Last year was a great one for New Zealanders in motorsport.
It was maybe not quite up there with some of the years of the 1960s, when Kiwis were taking on the best Formula One, Can Am and Le Mans drivers, but it produced some damn good results.
Tryingto rank drivers is a subjective exercise and everyone will have a different opinion, often predicated by what category of motorsport they favour.
A good benchmark for determining the best of the best is winning a world championship.
There are only five official FIA world titles available: Formula One, World Rally Championship, World Endurance Championship, World Rallycross Championship and Karting World Championship.
For the two-wheel brigade, the FIM have a few more: MotoGP, motocross, endurance, superbike, speedway, sidecar, MotoE and some others.
Using the two globally-sanctioned categories, New Zealand's best and brightest star of 2019 was Courtney Duncan.

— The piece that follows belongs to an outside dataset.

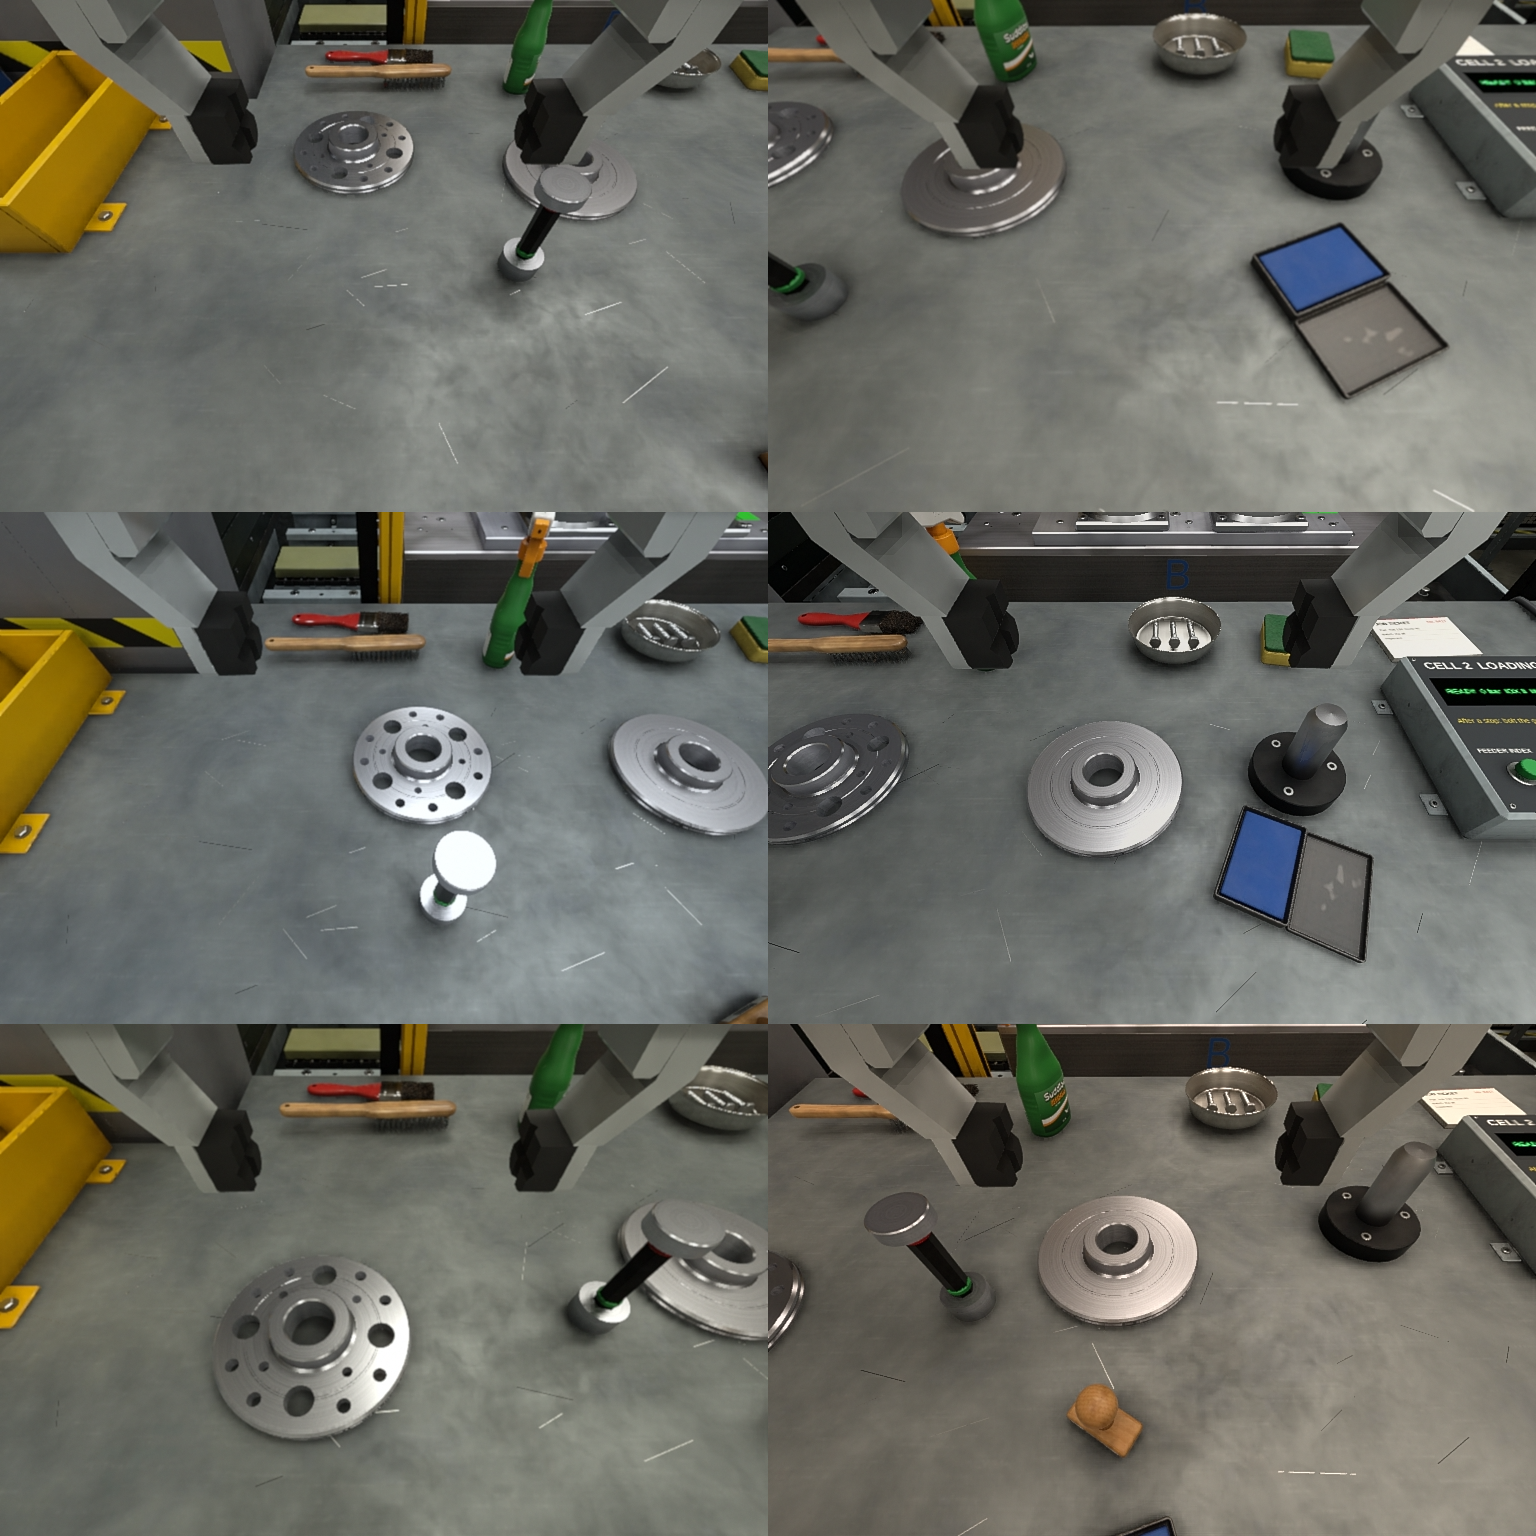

Yes, others in the motorsport arena won big international titles but they were country-based, albeit with a global audience.
Not to take anything away from anyone's efforts in 2019, from clubman race winners all the way to Japanese, American and Australian category champions, but Duncan won the women's motocross world title against the best on the planet.
There has been much said about Scott McLaughlin's second Supercars title — and some of the machinations surrounding it — and how he overcame the disappointment of missing out in 2017, showing great mental strength to win the following year. And then to really make the point by smashing the field in 2019.
Duncan, though, had to endure three hard years when she was leading the championship each year only for the rug to be wrenched from under her.
In her first campaign, Duncan was leading the title race when a photographer decided to take pictures in a landing zone and was hit by Duncan in a season-ending crash.
In 2017, while on track to win the title, Duncan swerved to miss fallen riders and smashed into a fence. She could finish only sixth in that race, missing top spot by two points.
In 2018, a foot injury ruined her tilt at the title, forcing her out of the final two rounds while holding a 21-point advantage. Both those years, she finished with the most race wins (four out of 12 in 2017 and five out of 15 in 2018) but placed third and fourth overall.
Try to imagine the incredible inner fortitude to keep heading back to Europe with little support to try again and again and again.
In 2019, her perseverance was rewarded with her first world title, winning 13 of the 15 races.
Another Kiwi worthy of an honourable mention is Nick Cassidy. The 25-year-old is probably New Zealand's most underrated driver.
It's a shame, as he's the only foreign driver with the trifecta of Japanese national motorsport titles: Japanese F3, Super GT and Super Formula.
There are no bunnies in any of those three categories, and to make another point, he's a rare racer who not only contested tin tops and open wheelers in the same year, but also won in both.
Earl Bamber is another who lets his driving do the talking. The Asia-based Kiwi picked up yet another international title, this time the American IMSA SportsCar Championship, as well as finishing third in the FIA GT World Cup.
Branching out from sitting behind the wheel and winning races, Bamber took his own team to Bathurst for the 12-Hour and as a team principle gave Porsche their first win there.
Others to let the world know that New Zealand will take on all-comers in the motorsport arena were the perennial IndyCar championship threat Scott Dixon, Mitch Evans in Formula E, youngsters Liam Lawson and Marcus Armstrong in FIA Formula 3, Supercars front-runner Shane van Gisbergen and most-improved Andre Heimgartner.
And let's not forget former Formula One driver Brendon Hartley, who has transitioned back into the World Endurance Championship like he was never away and sits second after three races.